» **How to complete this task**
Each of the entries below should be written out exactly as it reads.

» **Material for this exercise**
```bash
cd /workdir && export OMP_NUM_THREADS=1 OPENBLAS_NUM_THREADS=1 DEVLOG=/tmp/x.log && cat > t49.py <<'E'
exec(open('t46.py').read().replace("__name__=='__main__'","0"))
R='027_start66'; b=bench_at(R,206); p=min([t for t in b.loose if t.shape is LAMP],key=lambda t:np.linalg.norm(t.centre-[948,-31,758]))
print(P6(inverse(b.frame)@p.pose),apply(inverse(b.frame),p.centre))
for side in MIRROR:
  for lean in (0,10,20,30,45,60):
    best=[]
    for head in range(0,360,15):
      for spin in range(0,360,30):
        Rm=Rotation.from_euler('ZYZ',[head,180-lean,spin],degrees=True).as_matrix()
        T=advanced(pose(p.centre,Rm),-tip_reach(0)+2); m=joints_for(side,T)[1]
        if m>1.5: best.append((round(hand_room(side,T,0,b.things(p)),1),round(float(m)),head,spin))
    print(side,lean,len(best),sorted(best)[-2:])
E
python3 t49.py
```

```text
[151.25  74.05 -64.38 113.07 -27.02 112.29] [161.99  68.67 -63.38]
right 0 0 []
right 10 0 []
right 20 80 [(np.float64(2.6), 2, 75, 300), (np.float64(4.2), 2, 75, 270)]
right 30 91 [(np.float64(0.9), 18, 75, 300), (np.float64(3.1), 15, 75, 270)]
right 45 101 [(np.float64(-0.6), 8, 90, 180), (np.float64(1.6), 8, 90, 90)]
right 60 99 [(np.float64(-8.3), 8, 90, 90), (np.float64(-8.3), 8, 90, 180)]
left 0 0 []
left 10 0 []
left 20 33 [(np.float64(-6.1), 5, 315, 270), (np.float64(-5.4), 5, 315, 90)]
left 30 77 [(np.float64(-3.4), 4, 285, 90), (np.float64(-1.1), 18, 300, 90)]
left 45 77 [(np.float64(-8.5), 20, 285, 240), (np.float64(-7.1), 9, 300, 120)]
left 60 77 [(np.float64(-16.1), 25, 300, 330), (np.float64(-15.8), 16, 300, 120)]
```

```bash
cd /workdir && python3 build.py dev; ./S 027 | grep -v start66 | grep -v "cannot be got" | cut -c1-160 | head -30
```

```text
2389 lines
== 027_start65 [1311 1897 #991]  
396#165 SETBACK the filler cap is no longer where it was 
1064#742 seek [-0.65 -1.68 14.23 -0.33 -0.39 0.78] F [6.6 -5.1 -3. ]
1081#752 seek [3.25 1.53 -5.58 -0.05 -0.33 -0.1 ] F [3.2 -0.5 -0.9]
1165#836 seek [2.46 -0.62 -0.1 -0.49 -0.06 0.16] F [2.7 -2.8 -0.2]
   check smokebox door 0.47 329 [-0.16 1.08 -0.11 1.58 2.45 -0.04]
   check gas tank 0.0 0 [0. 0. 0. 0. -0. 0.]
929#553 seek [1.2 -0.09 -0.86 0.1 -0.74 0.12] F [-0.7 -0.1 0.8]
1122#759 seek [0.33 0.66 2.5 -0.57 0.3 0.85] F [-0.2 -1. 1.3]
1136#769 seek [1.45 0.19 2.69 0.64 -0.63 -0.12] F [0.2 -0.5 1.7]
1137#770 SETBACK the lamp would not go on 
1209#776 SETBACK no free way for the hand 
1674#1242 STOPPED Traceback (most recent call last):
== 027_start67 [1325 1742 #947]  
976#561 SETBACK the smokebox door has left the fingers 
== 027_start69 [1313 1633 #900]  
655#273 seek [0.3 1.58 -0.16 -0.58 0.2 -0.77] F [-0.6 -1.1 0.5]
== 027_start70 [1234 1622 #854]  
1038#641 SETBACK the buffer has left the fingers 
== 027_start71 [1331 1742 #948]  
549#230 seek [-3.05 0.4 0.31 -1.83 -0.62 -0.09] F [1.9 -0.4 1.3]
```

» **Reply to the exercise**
```bash
cd /workdir && export OMP_NUM_THREADS=1 OPENBLAS_NUM_THREADS=1 DEVLOG=/tmp/x.log && cat > t49.py <<'E'
exec(open('t46.py').read().replace("__name__=='__main__'","0"))
R='027_start66'; b=bench_at(R,206); p=min([t for t in b.loose if t.shape is LAMP],key=lambda t:np.linalg.norm(t.centre-[948,-31,758]))
print(P6(inverse(b.frame)@p.pose),apply(inverse(b.frame),p.centre))
for side in MIRROR:
  for lean in (0,10,20,30,45,60):
    best=[]
    for head in range(0,360,15):
      for spin in range(0,360,30):
        Rm=Rotation.from_euler('ZYZ',[head,180-lean,spin],degrees=True).as_matrix()
        T=advanced(pose(p.centre,Rm),-tip_reach(0)+2); m=joints_for(side,T)[1]
        if m>1.5: best.append((round(hand_room(side,T,0,b.things(p)),1),round(float(m)),head,spin))
    print(side,lean,len(best),sorted(best)[-2:])
E
python3 t49.py
```

```text
[151.25  74.05 -64.38 113.07 -27.02 112.29] [161.99  68.67 -63.38]
right 0 0 []
right 10 0 []
right 20 80 [(np.float64(2.6), 2, 75, 300), (np.float64(4.2), 2, 75, 270)]
right 30 91 [(np.float64(0.9), 18, 75, 300), (np.float64(3.1), 15, 75, 270)]
right 45 101 [(np.float64(-0.6), 8, 90, 180), (np.float64(1.6), 8, 90, 90)]
right 60 99 [(np.float64(-8.3), 8, 90, 90), (np.float64(-8.3), 8, 90, 180)]
left 0 0 []
left 10 0 []
left 20 33 [(np.float64(-6.1), 5, 315, 270), (np.float64(-5.4), 5, 315, 90)]
left 30 77 [(np.float64(-3.4), 4, 285, 90), (np.float64(-1.1), 18, 300, 90)]
left 45 77 [(np.float64(-8.5), 20, 285, 240), (np.float64(-7.1), 9, 300, 120)]
left 60 77 [(np.float64(-16.1), 25, 300, 330), (np.float64(-15.8), 16, 300, 120)]
```

```bash
cd /workdir && python3 build.py dev; ./S 027 | grep -v start66 | grep -v "cannot be got" | cut -c1-160 | head -30
```

```text
2389 lines
== 027_start65 [1311 1897 #991]  
396#165 SETBACK the filler cap is no longer where it was 
1064#742 seek [-0.65 -1.68 14.23 -0.33 -0.39 0.78] F [6.6 -5.1 -3. ]
1081#752 seek [3.25 1.53 -5.58 -0.05 -0.33 -0.1 ] F [3.2 -0.5 -0.9]
1165#836 seek [2.46 -0.62 -0.1 -0.49 -0.06 0.16] F [2.7 -2.8 -0.2]
   check smokebox door 0.47 329 [-0.16 1.08 -0.11 1.58 2.45 -0.04]
   check gas tank 0.0 0 [0. 0. 0. 0. -0. 0.]
929#553 seek [1.2 -0.09 -0.86 0.1 -0.74 0.12] F [-0.7 -0.1 0.8]
1122#759 seek [0.33 0.66 2.5 -0.57 0.3 0.85] F [-0.2 -1. 1.3]
1136#769 seek [1.45 0.19 2.69 0.64 -0.63 -0.12] F [0.2 -0.5 1.7]
1137#770 SETBACK the lamp would not go on 
1209#776 SETBACK no free way for the hand 
1674#1242 STOPPED Traceback (most recent call last):
== 027_start67 [1325 1742 #947]  
976#561 SETBACK the smokebox door has left the fingers 
== 027_start69 [1313 1633 #900]  
655#273 seek [0.3 1.58 -0.16 -0.58 0.2 -0.77] F [-0.6 -1.1 0.5]
== 027_start70 [1234 1622 #854]  
1038#641 SETBACK the buffer has left the fingers 
== 027_start71 [1331 1742 #948]  
549#230 seek [-3.05 0.4 0.31 -1.83 -0.62 -0.09] F [1.9 -0.4 1.3]
```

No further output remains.